Extinct protocetid early whale

Babiacetus is an extinct genus of early cetacean that lived during the late Lutetian middle Eocene of India.
It was named after its type locality, the Harudi Formation in the Babia Hills (: paleocoordinates ), Kutch District, Gujarat, India.

== Discovery ==
Babiacetus was named by Trivedy & Satsangi 1984 in an abstract based on the specimen's type (GSI 19647, left and right dentaries with cheek teeth). Gingerich and colleagues found a skull (GSP-UM 3005, much of a skull and lower jaws) while collecting a skeleton of a new species of Protosiren (Protosiren sattaensis) in the Drazinda Formation (paleocoordinates ) in the Sulaiman Range of Punjab, Pakistan. Gingerich, Arif, Bhatti & Raza 1995 described both the original find and their new specimen.
Bajpai & Thewissen 1998 described B. mishrai from the specimen (RUSB 2512, a partial skull) collected in the Harudi Formation.

== Description ==
Babiacetus is one of the larger protocetids weighing about 830 kg. Its hydrodynamic skull and pointed, anteroposteriorly (front-back) oriented incisors are typical of archaeocetes. A densely ossified auditory bulla and large mandibular canal indicate it was adapted for hearing in water. Babiacetus differs from pakicetids and ambulocetids (more primitive families) by the large mandibular foramen and a medially concave ascending ramus; distinct from remingtonocetids and basilosaurids (more derived families) by the single-cusped trigonid and talonid on the lower molars. Its long synostotic (fused) mandibular symphysis, which reaches as far back as P_{2}, distinguishes it from Pappocetus and Georgiacetus (other protocetids). Its auditory bulla is more narrow than Rodhocetus'. Babiacetus lacks the prominent molar protocone present in Indocetus. The anterior premolars are large.
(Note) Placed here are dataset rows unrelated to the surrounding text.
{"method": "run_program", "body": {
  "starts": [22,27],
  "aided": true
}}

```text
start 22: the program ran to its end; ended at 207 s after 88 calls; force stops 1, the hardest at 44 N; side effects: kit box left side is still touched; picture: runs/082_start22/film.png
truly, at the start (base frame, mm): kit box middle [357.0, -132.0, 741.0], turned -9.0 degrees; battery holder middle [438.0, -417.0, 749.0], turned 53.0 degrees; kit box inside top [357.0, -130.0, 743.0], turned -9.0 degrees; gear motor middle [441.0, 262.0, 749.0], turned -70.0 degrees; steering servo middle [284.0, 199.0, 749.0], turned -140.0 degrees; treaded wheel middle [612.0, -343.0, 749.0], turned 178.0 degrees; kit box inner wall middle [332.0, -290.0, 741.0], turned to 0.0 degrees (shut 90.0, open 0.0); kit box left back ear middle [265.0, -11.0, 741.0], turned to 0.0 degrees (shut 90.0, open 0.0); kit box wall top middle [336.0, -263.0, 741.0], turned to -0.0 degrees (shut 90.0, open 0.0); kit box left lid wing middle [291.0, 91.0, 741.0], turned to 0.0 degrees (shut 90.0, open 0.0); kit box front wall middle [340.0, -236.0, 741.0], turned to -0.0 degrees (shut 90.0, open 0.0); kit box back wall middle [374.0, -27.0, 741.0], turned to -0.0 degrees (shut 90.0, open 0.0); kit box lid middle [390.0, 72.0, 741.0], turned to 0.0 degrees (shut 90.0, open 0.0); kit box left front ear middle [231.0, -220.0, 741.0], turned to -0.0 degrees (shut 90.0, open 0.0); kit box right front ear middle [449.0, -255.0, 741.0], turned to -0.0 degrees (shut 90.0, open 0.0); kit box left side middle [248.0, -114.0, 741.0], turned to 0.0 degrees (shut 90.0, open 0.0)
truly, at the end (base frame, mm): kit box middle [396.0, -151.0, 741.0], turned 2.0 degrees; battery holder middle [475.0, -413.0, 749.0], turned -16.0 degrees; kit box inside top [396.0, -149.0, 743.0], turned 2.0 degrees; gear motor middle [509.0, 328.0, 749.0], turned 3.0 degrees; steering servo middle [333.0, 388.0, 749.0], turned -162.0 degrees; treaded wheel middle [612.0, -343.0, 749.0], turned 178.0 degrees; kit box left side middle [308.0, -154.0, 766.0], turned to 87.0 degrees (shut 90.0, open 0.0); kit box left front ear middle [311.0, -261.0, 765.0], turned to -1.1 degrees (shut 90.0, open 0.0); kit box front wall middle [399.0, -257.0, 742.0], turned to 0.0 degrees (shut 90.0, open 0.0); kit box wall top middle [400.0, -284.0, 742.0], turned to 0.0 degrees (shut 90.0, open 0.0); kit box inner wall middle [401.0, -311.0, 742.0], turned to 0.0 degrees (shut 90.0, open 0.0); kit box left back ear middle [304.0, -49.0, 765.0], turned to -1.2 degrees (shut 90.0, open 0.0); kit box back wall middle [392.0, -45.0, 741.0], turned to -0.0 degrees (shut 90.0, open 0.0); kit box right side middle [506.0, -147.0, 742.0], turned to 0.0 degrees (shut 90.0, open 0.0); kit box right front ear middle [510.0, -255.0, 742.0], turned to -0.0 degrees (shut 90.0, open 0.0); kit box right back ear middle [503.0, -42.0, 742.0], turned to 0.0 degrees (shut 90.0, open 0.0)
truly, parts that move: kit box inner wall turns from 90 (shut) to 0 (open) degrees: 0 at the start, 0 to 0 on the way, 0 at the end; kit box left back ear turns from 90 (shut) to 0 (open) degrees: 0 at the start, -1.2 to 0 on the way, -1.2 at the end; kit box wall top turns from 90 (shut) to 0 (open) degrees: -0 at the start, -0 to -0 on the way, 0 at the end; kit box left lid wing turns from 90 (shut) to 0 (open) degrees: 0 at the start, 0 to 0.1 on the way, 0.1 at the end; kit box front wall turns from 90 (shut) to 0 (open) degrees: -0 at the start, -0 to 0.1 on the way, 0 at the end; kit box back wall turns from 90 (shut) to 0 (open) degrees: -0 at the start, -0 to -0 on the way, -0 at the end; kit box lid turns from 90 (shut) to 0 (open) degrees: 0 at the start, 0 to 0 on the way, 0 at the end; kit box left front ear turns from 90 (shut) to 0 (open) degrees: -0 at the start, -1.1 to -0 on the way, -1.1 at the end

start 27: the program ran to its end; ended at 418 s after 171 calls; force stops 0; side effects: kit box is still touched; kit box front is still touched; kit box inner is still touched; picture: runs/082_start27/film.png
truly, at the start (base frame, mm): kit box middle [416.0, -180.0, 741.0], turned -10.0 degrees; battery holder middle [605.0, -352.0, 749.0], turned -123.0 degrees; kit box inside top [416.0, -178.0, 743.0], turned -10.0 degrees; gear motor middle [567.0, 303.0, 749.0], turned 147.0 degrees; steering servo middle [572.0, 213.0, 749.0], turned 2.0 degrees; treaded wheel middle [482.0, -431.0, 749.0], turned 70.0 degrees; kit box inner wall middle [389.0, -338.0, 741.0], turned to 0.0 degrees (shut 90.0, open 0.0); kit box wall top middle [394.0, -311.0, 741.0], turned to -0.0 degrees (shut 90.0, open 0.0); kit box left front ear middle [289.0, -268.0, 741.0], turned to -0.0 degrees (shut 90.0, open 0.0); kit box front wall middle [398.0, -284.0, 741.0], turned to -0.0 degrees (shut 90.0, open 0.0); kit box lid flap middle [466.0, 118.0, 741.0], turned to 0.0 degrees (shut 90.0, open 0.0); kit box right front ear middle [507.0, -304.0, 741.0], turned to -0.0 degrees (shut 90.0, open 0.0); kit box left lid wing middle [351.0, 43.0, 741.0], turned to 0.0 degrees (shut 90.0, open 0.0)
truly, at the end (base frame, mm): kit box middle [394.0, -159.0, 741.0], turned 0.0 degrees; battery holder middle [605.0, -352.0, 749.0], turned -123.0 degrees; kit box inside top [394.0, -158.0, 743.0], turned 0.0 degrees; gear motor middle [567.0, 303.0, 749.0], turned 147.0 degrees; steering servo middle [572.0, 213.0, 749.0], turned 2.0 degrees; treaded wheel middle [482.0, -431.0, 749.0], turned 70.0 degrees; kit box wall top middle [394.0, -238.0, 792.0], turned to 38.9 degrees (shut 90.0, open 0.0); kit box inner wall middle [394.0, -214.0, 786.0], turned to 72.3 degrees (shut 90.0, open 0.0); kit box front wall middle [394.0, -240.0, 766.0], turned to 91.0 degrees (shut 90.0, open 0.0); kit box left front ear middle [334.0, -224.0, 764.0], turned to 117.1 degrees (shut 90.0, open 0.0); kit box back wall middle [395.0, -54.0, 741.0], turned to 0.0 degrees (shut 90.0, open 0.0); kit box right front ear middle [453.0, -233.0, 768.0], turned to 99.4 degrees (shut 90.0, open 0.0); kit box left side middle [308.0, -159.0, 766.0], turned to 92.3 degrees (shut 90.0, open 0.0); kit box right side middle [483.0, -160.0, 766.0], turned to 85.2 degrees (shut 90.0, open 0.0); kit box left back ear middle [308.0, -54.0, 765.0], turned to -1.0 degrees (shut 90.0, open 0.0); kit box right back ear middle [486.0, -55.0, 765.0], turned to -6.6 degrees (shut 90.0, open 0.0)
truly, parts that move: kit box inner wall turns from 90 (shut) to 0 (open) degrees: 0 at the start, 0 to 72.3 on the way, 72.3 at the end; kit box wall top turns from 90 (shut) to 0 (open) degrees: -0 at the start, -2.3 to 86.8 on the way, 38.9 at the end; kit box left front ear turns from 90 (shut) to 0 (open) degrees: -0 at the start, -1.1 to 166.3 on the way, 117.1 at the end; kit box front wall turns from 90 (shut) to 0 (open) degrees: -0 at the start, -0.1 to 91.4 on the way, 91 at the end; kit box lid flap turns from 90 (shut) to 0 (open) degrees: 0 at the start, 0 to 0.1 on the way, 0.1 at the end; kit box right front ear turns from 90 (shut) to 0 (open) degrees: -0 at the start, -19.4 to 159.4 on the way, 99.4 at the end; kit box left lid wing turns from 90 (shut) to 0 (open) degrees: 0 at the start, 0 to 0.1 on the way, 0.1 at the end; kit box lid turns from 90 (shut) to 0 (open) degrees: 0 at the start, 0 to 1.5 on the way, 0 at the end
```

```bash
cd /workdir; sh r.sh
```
The mandible is longer in B. indicus than in B. mishrai, and P_{1} is single-rooted in the former but double-rooted in the latter. The diastemata between P_{1} and P_{4} in B. indicus is absent in B. mishrai. B. indicus has larger cheek teeth and a larger M_{3}.

== Palaeobiology ==
The teeth of Babiacetus exhibit substantial spalling, suggesting that this cetacean fed on hard-bodied prey of relatively large size. To date, only cranial remains have been found, hence nothing is known of Babicetus' mode of locomotion or degree of aquatic adaptation.